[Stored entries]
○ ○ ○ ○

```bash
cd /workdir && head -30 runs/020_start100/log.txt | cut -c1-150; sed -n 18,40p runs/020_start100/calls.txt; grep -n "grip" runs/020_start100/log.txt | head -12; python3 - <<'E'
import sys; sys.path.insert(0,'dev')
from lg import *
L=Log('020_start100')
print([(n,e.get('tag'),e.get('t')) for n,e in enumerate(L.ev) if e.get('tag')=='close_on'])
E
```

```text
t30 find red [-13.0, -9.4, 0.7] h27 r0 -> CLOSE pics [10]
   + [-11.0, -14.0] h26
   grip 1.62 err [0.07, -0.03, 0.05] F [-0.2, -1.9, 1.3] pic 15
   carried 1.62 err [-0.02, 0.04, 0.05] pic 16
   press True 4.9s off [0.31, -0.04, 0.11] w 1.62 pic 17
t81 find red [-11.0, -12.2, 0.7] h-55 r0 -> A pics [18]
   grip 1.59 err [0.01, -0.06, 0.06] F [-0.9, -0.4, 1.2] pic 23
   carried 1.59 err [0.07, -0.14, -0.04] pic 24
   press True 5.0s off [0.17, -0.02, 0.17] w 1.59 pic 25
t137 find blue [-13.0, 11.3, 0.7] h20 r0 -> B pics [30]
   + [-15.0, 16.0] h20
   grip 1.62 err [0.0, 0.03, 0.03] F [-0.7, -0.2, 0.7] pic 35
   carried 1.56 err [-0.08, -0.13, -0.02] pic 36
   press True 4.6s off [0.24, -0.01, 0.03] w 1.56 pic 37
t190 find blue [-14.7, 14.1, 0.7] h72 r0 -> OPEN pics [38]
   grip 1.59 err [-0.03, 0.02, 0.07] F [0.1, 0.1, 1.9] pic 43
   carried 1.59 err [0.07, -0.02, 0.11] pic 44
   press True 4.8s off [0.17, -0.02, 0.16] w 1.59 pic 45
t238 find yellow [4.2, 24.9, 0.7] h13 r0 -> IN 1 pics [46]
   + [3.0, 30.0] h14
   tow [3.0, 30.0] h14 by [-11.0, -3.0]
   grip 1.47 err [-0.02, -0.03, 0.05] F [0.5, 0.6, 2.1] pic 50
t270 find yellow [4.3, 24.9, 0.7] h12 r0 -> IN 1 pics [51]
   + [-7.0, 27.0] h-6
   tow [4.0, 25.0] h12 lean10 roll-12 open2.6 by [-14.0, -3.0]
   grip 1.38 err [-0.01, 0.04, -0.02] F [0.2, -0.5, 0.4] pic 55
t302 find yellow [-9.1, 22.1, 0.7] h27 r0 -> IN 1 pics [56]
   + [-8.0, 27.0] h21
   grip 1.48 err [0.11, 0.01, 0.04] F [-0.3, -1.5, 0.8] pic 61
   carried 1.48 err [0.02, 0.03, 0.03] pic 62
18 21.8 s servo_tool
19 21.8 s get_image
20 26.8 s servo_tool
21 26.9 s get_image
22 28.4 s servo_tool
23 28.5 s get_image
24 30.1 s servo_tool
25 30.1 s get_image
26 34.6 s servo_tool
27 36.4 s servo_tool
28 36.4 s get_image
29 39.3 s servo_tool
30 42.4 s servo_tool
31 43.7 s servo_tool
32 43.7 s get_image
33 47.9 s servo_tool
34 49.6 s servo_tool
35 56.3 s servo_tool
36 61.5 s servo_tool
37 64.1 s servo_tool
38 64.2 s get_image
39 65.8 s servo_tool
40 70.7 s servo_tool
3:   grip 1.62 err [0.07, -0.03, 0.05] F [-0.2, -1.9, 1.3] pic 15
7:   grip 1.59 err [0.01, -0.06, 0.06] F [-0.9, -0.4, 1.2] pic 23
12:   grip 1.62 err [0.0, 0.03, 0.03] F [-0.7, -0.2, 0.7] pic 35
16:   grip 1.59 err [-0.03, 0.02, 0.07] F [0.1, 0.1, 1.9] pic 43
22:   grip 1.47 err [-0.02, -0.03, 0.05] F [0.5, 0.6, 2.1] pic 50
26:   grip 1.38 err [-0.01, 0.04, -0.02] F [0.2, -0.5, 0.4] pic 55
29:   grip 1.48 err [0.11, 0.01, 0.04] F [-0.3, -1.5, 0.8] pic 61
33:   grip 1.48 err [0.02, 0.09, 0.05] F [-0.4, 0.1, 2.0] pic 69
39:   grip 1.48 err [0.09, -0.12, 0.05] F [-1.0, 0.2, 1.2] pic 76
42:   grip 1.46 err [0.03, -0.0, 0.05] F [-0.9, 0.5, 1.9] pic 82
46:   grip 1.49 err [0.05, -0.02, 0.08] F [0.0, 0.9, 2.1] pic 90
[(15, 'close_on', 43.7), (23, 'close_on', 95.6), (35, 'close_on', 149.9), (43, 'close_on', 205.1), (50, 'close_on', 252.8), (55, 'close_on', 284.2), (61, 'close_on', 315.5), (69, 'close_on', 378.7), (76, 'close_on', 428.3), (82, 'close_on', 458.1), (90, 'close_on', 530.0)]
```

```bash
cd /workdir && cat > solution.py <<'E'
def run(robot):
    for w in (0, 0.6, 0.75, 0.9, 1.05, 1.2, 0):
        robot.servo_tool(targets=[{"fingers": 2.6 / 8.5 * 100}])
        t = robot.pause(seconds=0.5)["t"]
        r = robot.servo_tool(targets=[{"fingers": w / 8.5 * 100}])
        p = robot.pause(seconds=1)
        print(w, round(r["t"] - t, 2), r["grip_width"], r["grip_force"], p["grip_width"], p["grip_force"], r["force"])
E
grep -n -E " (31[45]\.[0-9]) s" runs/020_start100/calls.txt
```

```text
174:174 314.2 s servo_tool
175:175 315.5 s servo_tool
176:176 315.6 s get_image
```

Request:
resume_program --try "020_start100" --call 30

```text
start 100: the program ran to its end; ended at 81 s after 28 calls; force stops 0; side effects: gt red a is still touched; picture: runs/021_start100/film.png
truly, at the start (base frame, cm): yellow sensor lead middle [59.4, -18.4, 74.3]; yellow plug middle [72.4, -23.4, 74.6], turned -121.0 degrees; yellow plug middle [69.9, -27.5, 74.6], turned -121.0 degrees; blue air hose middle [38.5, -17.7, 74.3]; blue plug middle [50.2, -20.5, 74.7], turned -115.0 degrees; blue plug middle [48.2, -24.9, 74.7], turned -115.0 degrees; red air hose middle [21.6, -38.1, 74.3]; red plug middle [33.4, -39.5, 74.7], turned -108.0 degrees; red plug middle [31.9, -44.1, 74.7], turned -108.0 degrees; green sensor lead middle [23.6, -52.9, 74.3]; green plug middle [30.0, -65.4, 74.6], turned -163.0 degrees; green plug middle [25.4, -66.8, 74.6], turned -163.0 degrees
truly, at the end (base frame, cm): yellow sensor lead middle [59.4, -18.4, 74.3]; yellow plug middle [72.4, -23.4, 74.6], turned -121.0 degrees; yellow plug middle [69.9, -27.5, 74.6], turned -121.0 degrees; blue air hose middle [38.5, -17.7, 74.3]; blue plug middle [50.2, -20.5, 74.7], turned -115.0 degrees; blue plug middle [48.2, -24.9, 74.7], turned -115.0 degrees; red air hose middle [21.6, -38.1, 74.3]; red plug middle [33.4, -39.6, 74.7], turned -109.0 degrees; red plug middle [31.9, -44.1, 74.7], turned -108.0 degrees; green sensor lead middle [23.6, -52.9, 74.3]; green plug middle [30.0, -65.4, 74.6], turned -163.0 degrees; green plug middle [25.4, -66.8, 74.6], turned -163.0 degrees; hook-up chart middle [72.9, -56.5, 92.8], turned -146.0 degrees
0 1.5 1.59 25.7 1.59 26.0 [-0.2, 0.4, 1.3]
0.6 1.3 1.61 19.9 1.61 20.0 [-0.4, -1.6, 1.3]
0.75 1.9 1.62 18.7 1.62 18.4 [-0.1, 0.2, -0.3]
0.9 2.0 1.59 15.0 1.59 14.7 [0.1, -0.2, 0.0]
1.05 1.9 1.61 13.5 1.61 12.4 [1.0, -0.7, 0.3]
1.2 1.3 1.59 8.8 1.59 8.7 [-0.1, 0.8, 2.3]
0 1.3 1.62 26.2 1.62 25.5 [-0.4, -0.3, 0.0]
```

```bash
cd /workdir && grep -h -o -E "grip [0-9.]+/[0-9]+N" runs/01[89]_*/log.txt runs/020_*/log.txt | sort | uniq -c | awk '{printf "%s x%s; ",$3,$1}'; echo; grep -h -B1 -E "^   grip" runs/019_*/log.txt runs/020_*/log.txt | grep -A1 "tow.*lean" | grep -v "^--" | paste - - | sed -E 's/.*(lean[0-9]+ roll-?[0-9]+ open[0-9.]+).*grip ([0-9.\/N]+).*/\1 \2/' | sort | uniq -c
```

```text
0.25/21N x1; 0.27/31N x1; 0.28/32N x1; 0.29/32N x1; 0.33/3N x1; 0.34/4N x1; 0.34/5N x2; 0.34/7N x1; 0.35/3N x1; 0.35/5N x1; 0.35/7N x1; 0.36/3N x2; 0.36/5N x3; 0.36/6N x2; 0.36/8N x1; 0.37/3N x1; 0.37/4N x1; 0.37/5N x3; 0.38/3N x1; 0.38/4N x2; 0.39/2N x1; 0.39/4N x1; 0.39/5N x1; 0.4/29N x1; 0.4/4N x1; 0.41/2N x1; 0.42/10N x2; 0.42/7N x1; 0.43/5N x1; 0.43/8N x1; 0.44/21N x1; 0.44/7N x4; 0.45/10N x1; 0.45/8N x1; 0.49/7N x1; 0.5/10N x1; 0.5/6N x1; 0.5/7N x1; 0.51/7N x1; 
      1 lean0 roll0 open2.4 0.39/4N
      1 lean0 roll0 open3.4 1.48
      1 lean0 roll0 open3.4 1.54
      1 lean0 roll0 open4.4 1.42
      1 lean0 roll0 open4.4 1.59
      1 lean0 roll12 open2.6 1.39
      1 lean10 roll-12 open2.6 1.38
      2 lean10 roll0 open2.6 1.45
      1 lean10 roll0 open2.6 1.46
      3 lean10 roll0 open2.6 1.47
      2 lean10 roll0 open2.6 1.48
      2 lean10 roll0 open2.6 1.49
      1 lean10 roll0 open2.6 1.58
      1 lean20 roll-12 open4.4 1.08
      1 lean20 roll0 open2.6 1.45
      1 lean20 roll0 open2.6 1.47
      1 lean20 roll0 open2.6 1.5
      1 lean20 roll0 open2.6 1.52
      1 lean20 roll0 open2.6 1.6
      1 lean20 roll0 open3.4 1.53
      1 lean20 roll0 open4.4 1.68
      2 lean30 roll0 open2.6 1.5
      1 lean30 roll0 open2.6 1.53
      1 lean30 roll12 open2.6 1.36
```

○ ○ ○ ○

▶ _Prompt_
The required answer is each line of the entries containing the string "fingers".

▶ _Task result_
        robot.servo_tool(targets=[{"fingers": 2.6 / 8.5 * 100}])
        r = robot.servo_tool(targets=[{"fingers": w / 8.5 * 100}])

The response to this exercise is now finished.